Statin use tied to joint replacement risk

A French study presented at EULAR 2024 reveals an association between statin treatment and an increased risk of total joint replacement in individuals with knee and hip osteoarthritis (OA).

“In our study, the use of statins is associated with a higher risk of [knee and hip] prostheses in a population [of individuals aged] between 40 and 75 years,” said Dr Christian Roux from the University Cote d’Azur, Nice, France, during his presentation at EULAR 2024.

Compared with individuals who were not treated with statins, those on statins had a significantly higher risk of knee (hazard ratio [HR], 1.49, 95 percent confidence interval [CI], 1.44–1.55) or hip replacement (HR, 1.38, 95 percent CI, 1.34–1.44; p<0.0001 for both). These results were derived from logistic regression after adjustments for age, sex, and comorbidities had been made. [EULAR 2024, abstract OP0281]

These results were further confirmed on sensibility analysis using a propensity score for both knee and hip prostheses fitting (HR, 1.22, 95 percent CI, 1.18–1.28; p<0.0001 for both outcomes). These findings indicate that the risk of knee and hip prosthesis was 22-percent greater among those who were treated with statins, noted Roux.

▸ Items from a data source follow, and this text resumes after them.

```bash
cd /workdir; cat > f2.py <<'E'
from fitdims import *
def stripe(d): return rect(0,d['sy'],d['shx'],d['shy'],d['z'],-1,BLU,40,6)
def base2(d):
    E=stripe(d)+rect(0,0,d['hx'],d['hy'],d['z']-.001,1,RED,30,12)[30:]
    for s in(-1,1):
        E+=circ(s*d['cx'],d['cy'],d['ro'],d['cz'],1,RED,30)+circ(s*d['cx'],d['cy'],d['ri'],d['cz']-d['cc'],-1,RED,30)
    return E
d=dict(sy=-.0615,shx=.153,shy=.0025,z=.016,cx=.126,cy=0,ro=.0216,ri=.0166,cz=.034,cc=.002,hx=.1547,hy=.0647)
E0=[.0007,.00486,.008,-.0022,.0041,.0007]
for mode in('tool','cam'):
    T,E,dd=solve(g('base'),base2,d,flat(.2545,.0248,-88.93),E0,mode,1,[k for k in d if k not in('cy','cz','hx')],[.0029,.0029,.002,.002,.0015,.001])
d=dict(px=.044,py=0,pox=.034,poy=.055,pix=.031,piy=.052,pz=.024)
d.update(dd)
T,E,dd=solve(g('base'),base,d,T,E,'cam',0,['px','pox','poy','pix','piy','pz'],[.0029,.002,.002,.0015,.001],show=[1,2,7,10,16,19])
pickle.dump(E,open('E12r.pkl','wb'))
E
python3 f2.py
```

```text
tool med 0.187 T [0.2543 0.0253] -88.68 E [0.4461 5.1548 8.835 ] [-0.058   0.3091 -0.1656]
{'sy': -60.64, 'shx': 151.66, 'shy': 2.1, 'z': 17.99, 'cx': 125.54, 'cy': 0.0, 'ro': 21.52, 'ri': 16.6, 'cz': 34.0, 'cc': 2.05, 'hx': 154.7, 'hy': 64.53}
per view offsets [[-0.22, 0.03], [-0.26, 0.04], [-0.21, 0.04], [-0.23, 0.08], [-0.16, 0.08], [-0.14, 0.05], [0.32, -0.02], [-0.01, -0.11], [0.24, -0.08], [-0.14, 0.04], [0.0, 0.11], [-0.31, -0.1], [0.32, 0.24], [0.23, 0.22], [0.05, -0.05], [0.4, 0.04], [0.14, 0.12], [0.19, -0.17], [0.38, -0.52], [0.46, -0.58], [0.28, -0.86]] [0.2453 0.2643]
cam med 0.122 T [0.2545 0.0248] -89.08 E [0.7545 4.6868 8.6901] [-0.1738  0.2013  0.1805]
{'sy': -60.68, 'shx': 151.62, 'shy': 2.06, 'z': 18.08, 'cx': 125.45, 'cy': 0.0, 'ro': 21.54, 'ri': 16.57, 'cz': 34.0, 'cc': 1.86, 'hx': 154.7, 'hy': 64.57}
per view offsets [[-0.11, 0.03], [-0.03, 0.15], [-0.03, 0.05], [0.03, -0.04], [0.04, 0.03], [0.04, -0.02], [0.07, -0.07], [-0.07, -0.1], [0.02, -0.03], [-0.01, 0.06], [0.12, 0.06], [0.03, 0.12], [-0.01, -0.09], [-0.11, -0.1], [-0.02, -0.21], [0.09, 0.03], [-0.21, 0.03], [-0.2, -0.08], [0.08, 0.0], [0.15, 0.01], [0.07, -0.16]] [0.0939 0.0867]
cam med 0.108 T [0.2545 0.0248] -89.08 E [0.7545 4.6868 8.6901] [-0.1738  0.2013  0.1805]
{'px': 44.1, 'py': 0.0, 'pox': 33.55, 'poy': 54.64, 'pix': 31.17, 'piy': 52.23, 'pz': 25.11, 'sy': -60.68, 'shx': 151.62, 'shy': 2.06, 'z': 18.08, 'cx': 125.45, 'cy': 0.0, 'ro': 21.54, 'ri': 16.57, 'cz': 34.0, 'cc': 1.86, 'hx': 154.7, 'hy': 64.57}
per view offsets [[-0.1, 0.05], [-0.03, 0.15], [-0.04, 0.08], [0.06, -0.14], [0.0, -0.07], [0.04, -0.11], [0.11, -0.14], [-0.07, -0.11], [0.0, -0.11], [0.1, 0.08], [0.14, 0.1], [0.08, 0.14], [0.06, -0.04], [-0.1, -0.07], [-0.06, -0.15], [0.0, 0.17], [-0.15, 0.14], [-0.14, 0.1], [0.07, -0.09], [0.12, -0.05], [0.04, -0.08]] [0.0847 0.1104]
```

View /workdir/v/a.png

Beyond lipid-lowering properties

“[Although] the role of cholesterol metabolism has not been fully investigated … the proinflammatory effect of lipids and adipokine-linked pro-inflammatory cytokines and pathways have been shown to be associated with the pathogenesis of OA,” said Roux. “Therefore, lipid metabolism could be attractive targets for OA management.”

Statins are the most effective lipid-lowering agents, but they have more than just cholesterol-lowering properties, Roux stressed. “Statins have shown a strong effect [against] cardiovascular mortality … The anti-inflammatory effect of statins has been well-known for many years and has led to discussions on its use in rheumatoid arthritis.”

Furthermore, the effects of statins on cartilage has been shown in animal models, demonstrating its ability to reduce the synthesis of certain metalloproteases, Roux continued.

Roux and colleagues set out to evaluate the risk of total knee or hip replacement in patients treated with statins and compared it against those who had no statin treatment in a French National Health Insurance cohort comprising >1M individuals. Of these, 274,801 patients have received statins (mean age 60.2 years, 58.1 percent men) while 795,491 have not (mean age 56.1 years, 48.1 men).

A third of statin-treated patients had cardiovascular disease, while a quarter had diabetes. The corresponding percentages in the no-statin group were 7 and 7.7 percent, respectively. About 20 percent of the overall cohort were undergoing treatment for hypertension. “There was more comorbidities in the statin group as expected,” commented Roux.

The most commonly used statin was atorvastatin (63 percent), followed by simvastatin (16 percent), pravastatin (13 percent), rosuvastatin (7 percent), and fluvastatin (1 percent).

A total of 5,788 knee replacements and 5,347 hip replacements were performed in the statin group during follow-up. In the no-statin group, the corresponding numbers were 9,928 and 10,170, respectively.

Conflicting evidence

The link between statins and OA progression remains unclear, as evidence on their association are conflicting. According to Roux, some studies show little effect, a few demonstrated an increased OA risk, but most studies reveal no effect. Even meta-analyses reflect contradicting results, he added.

“[Although] the literature is confusing, our study confirms the results of the few studies showing an increased [risk] of OA progression,” said Roux.

“Different hypotheses may be discussed. The answer probably lies in the pleiotropic effect of statins and activation of specific pathways,” he concluded.